Он рос хорошим мальчиком, уверена, многого бы добился. Но за большой мечтой уезжают в большие города, а он позволить себе этого не мог, потому что не с кем было оставить пожилую больную мать. Устроился в фотоателье, научился играть на кларнете. Однажды, когда был еще маленьким, у него спросили, как называется штат, откуда приехали его родители. Он ответил, безбожно коверкая название, – Мачуча. С того дня его так и звали. Он не возражал, ему нравилось.
Ты, наверное, помнишь старую карту, которая висела в фотоателье. Это была карта Массачусетса. Как-то он признался твоему отцу, что мечтает улететь в Бостон, посмотреть город, где выросли его родители. Не успел.
Во дворе его дома жил рыжий пес, передвигался на передних лапах, задние волок за собой – во время бомбежки осколком перебило позвоночник. Раньше он жил на улице, заглядывал прохожим в глаза. Каждый думал – хоть бы кто-нибудь пристрелил его, чтобы не мучился, а сам подкармливал исподтишка. А Тарой вернулся с войны и забрал его к себе. Таскал, прихрамывая, на руках, когда тот совсем одряхлел».
Мама убирает поминальную чашу в нишу, оставляет там же бумажный кулечек с ладаном. Туман стремительно сползает с Восточного холма, шаг за шагом отвоевывая себе пространство.

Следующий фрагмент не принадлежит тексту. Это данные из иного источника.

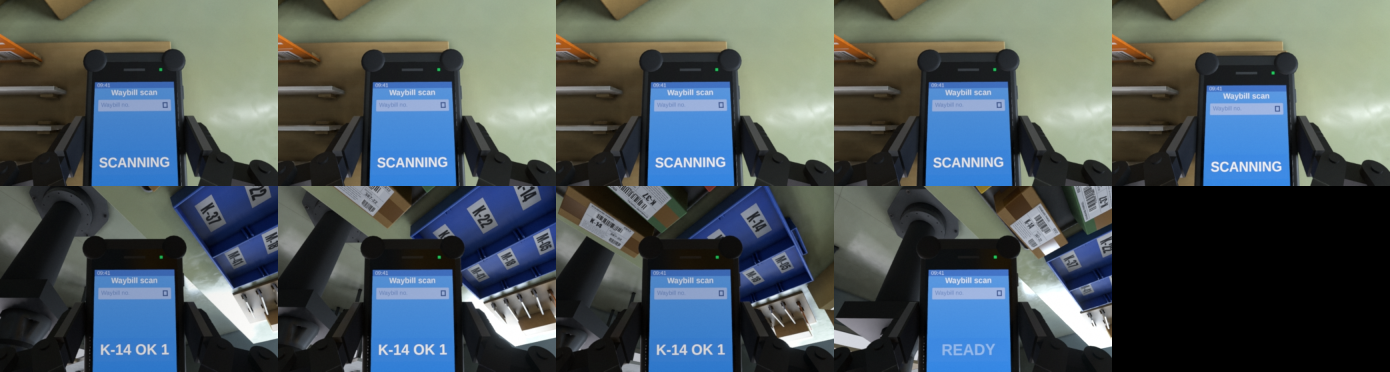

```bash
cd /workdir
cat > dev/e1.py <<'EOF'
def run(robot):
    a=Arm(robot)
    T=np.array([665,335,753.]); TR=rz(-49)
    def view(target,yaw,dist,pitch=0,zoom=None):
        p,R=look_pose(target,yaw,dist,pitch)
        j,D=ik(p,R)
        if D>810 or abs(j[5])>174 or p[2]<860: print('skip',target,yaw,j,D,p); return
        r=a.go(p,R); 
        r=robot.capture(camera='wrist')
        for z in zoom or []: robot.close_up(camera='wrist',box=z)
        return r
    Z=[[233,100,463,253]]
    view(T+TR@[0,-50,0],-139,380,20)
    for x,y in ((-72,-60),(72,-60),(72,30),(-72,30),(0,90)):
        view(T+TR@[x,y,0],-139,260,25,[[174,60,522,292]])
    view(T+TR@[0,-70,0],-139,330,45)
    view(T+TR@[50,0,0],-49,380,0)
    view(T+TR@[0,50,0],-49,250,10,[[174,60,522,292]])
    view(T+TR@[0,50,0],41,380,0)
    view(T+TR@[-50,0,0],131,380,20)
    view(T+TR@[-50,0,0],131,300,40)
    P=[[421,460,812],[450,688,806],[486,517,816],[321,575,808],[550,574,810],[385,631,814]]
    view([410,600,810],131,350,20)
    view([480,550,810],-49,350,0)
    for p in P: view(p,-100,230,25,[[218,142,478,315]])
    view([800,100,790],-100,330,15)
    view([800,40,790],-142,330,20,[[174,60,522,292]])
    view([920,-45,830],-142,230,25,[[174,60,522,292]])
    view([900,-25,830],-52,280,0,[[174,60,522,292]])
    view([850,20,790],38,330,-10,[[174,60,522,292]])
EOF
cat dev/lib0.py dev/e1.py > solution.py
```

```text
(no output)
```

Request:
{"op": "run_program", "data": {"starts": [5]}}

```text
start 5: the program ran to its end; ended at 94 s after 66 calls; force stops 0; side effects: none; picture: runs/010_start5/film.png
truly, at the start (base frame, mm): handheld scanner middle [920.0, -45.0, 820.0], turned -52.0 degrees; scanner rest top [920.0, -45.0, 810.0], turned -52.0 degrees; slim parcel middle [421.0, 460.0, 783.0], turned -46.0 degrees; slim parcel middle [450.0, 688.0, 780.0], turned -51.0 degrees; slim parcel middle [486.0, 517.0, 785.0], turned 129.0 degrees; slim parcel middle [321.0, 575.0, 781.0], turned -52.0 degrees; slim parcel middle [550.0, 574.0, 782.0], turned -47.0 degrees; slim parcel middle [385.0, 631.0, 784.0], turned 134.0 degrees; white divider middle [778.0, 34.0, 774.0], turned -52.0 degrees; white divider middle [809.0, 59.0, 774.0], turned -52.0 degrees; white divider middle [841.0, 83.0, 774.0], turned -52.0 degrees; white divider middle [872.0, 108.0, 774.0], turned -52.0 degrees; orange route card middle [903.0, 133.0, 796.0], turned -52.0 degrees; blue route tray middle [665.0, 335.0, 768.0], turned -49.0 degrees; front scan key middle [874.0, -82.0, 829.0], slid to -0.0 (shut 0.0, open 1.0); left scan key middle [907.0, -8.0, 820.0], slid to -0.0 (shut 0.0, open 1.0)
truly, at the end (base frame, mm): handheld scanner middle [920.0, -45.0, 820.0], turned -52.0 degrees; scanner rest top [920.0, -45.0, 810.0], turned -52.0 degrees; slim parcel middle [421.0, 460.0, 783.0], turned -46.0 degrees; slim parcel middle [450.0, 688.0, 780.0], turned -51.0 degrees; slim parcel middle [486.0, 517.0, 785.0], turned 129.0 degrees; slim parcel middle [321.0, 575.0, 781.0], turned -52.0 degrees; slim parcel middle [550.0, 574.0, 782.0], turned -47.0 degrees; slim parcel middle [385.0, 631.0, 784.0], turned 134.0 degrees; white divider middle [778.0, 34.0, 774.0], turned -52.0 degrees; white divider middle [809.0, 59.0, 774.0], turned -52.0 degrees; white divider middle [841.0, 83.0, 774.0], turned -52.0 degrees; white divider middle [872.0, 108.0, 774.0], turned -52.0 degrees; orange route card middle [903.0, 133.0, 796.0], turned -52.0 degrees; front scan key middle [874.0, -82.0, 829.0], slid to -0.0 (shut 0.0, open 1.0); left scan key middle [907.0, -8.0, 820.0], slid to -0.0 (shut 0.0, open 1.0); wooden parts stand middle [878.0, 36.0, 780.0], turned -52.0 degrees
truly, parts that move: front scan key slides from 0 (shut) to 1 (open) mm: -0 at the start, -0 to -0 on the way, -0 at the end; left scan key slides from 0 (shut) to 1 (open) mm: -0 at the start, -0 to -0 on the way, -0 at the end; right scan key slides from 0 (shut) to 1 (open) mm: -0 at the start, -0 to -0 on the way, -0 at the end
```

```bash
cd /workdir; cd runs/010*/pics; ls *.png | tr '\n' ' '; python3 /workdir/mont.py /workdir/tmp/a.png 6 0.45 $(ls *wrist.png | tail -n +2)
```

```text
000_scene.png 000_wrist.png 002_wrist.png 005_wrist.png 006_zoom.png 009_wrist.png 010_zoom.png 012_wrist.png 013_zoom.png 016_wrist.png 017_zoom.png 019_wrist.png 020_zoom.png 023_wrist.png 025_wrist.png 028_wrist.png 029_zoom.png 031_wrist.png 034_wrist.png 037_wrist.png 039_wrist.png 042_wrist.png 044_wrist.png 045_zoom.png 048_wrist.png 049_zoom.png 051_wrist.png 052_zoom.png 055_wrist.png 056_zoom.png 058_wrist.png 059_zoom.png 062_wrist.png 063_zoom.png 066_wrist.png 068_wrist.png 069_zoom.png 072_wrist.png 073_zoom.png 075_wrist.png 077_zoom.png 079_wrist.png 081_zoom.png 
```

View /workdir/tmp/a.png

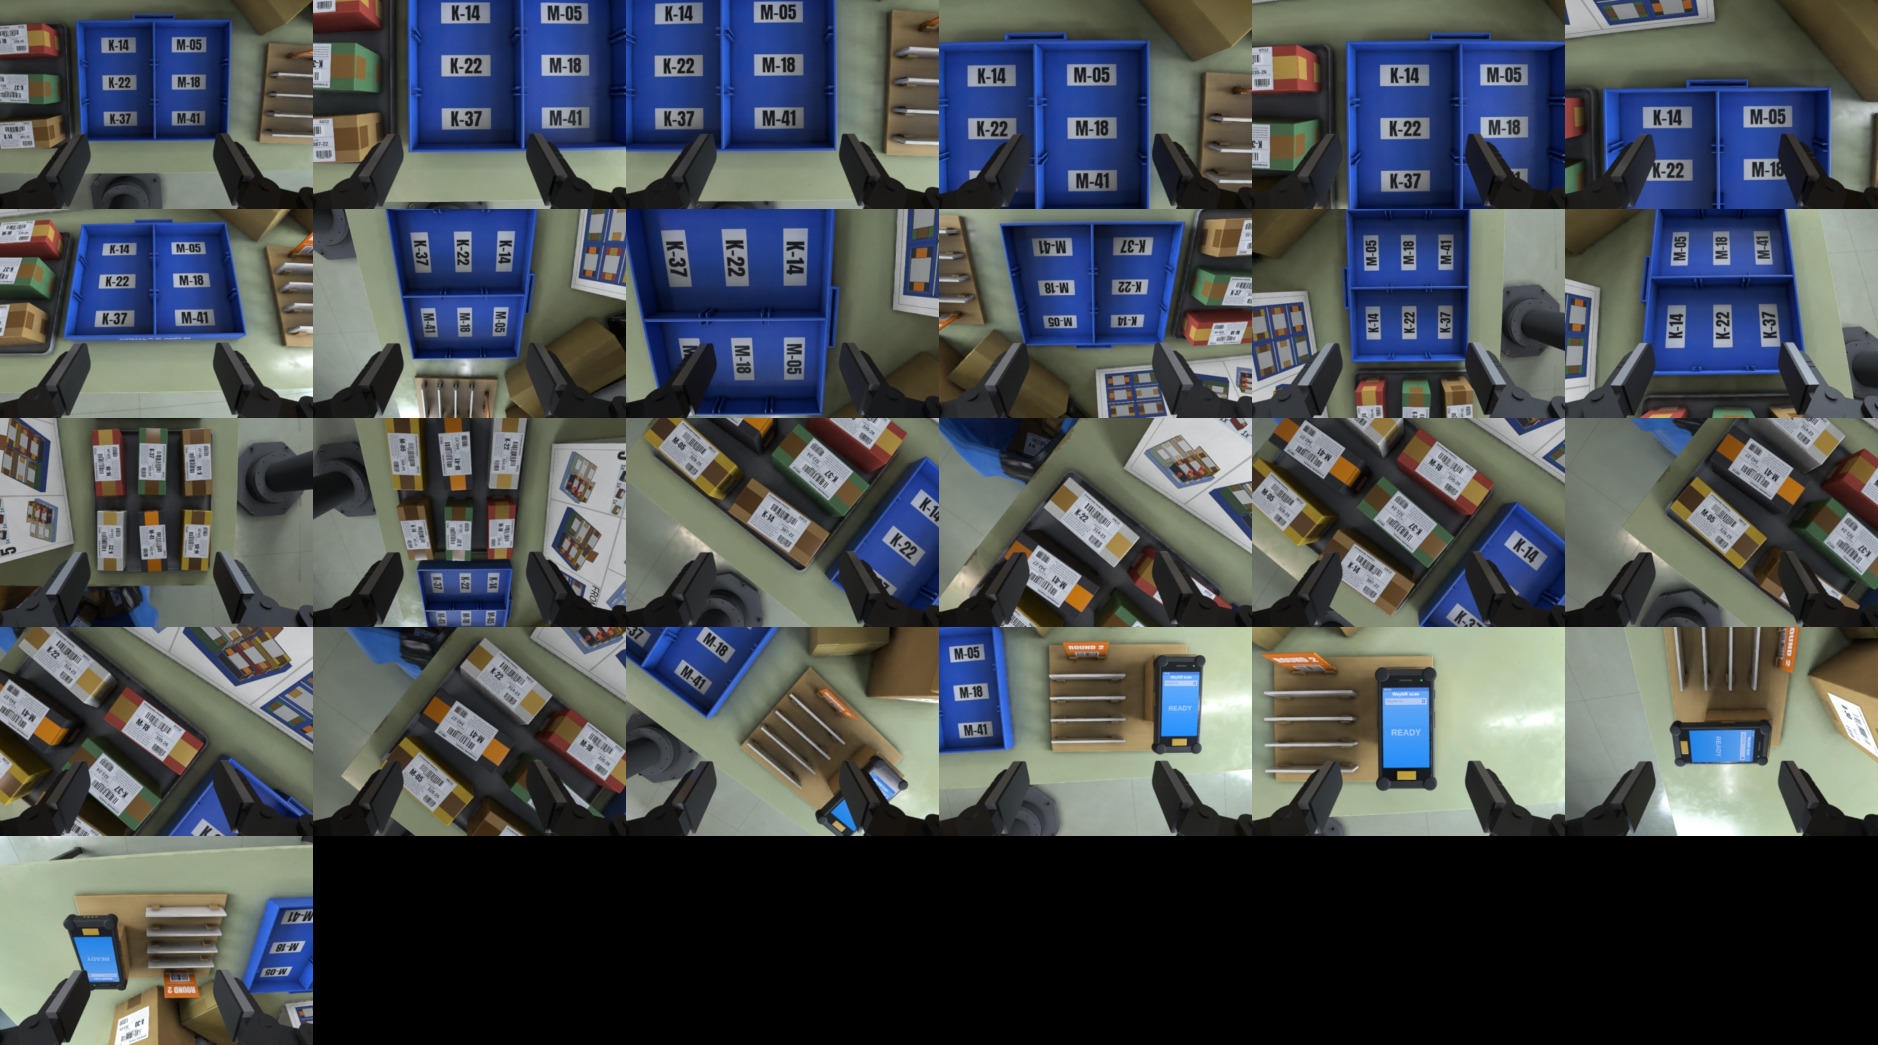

Перед тем как уйти, я протираю его фотографию рукой. На ладони остаются грязные разводы. Он смотрит сквозь меня своими серебристыми, цвета ноябрьского неба, глазами.
Прощай, Мачуча. Прощай.
Хаддум
Старую Хаддум все так и называли – Старая Хаддум. Не из-за почтенного возраста – два года назад внуки с помпой отметили ее восьмидесятилетие, а из уважения. Старый – значит, мудрый. С датой юбилея вышла закавыка – в начале двадцатого века метрики детям, рожденным в ее каменной берберской крепости, выписывали сильно позже их рождения, а замученные бессонницей матери не очень помнили, в какой день и месяц они родили своего очередного ребенка, поэтому в ее свидетельстве стояла следующая запись: «Хаддум Лааллюш, пятая дочь Исмаила Лааллюша и Бушры Алауи, рожденная в сезон проливных дождей, на третий день месяца джумада аль-уля».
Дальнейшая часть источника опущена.